There is a political and systemic answer to the loneliness problem — one that most of these startups do not want to sell. Real social repair requires long, structural work: economic policies that reduce precarity and give people time and space for social life; investments in public institutions, arts and community spaces where people can meet without surveillance; better support for parents and caregivers; and policies that address the discrimination and marginalization that make loneliness worse for some groups. Technology can be part of that ecosystem, but it can’t be a substitute for it.
This is not to deny the human pain that drives people toward machines. The descriptions of loneliness in literature and memoir are accurate and devastating: the sense of being shut out while the world bustles around you is real and corrosive. But a machine that mirrors a person’s desires back to them and calls that “friendship” risks teaching us to prefer blunt reflection to the messy rewards of human reciprocity.
What the New York subway protests around Friend show, more than anything, is that millions of urban residents still care about what it means to be seen by other people rather than by a mirror. Defacing an ad with the message “AI would not care if you lived or died” is, in its blunt way, an argument about what constitutes a life worth protecting: one that requires mutual regard, accountability, and the possibility of being known not only for our wants but for our obligations to others.

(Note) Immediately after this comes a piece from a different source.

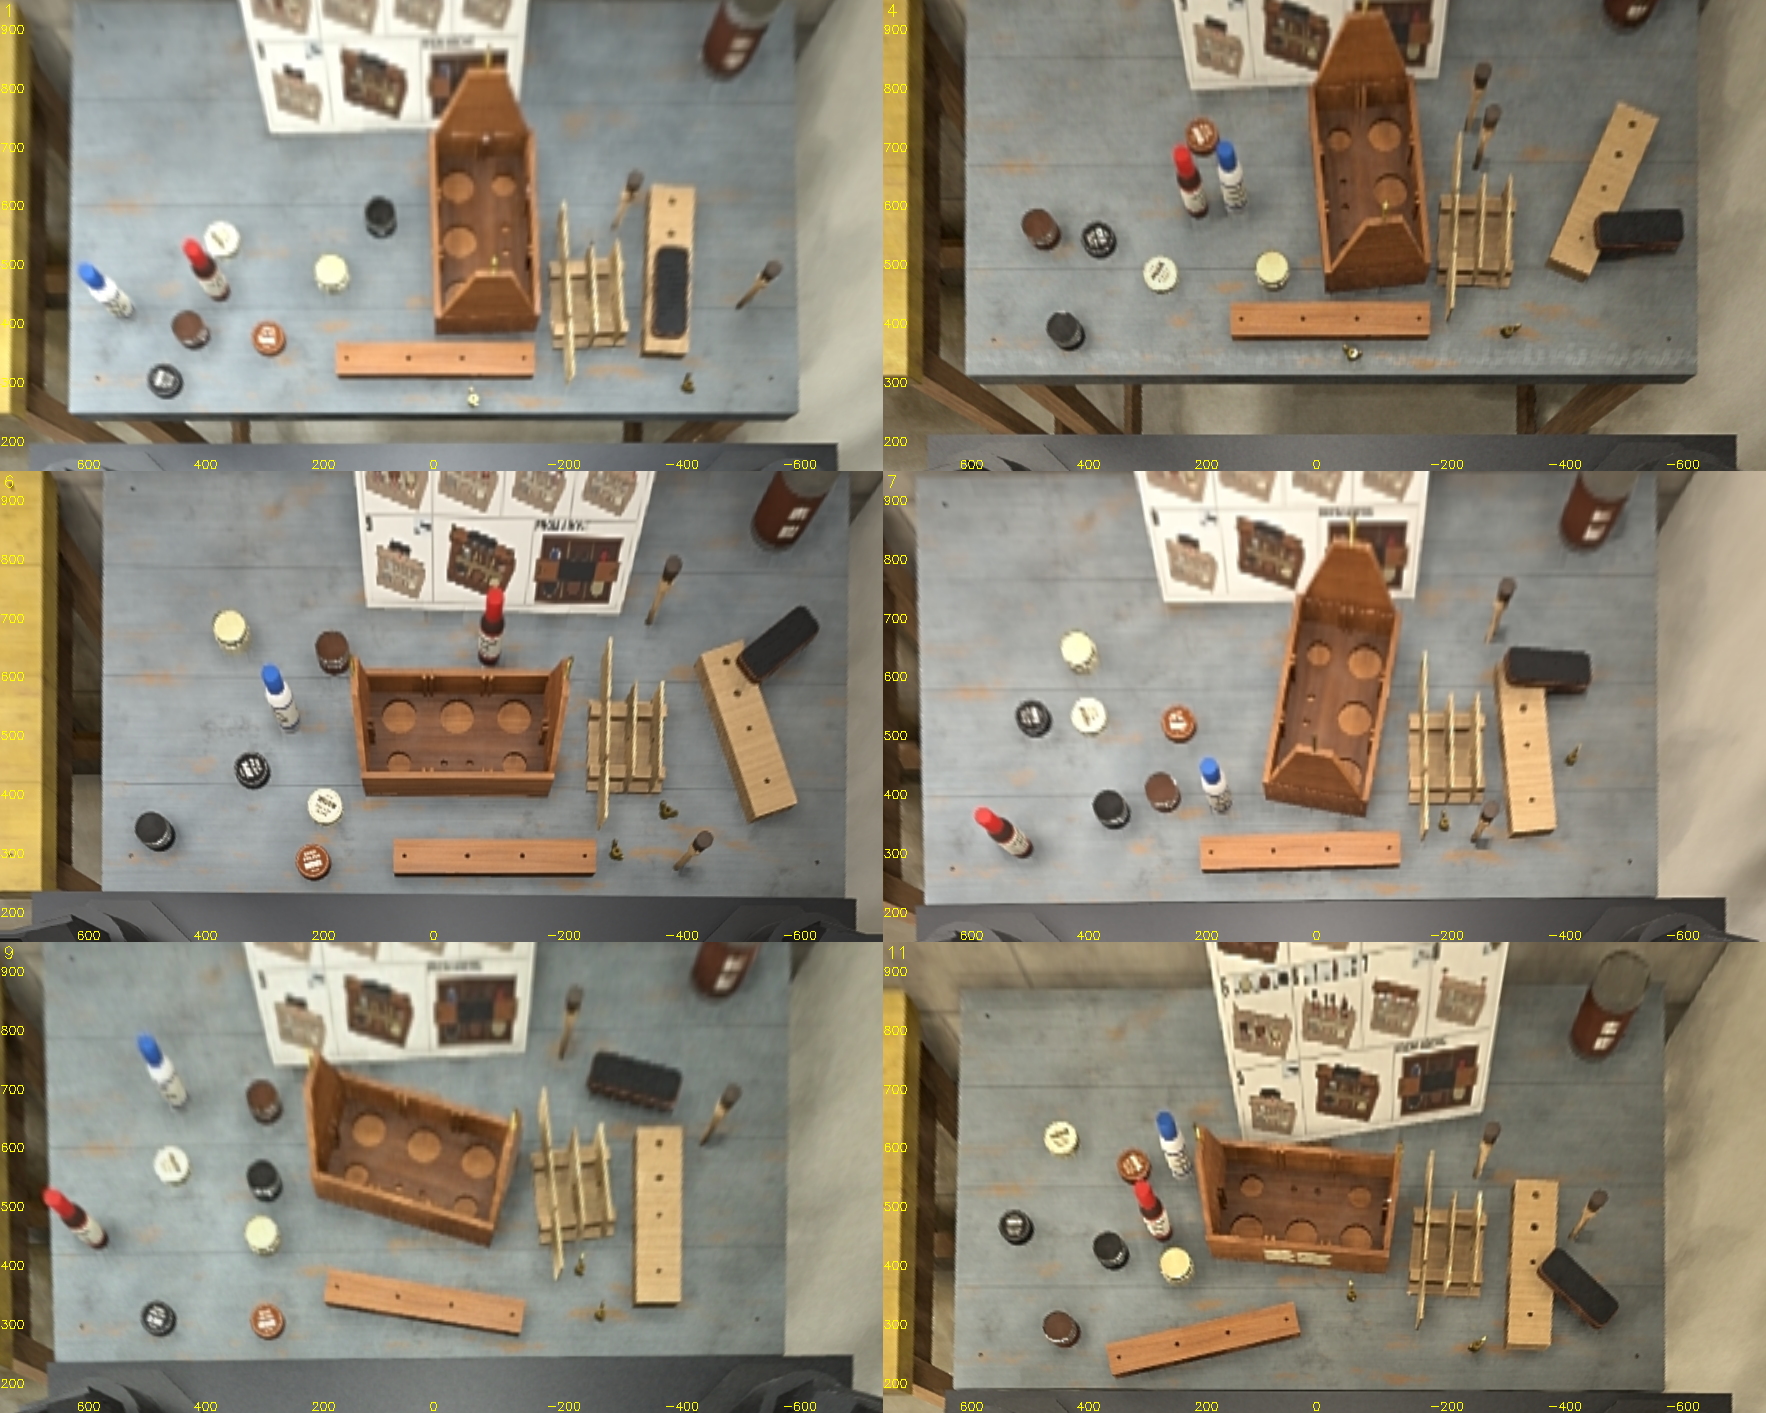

So what do we do? We should be demanding better design and stronger regulation: transparent data policies, limits on how companies can monetize emotional data, and stricter protections for minors who are disproportionately experimenting with AI companions. We should also resist the seductive promise that a single device, tuned to flatter us, can replace the slow, awkward, difficult work of making community.
Friend’s campaign may be loud enough to get a pendant in your Instagram feed; it’s not loud enough to remake the social infrastructure that could actually help people be less lonely. If friendship demands something of us — vulnerability, effort, uneven reciprocity — then no algorithm that’s built to serve itself will ever be a true friend. The device hanging from your neck might listen. What it cannot do is answer the one question the subway tags point to, in their blank, impossible optimism: who, exactly, is keeping watch over you when the machine looks away?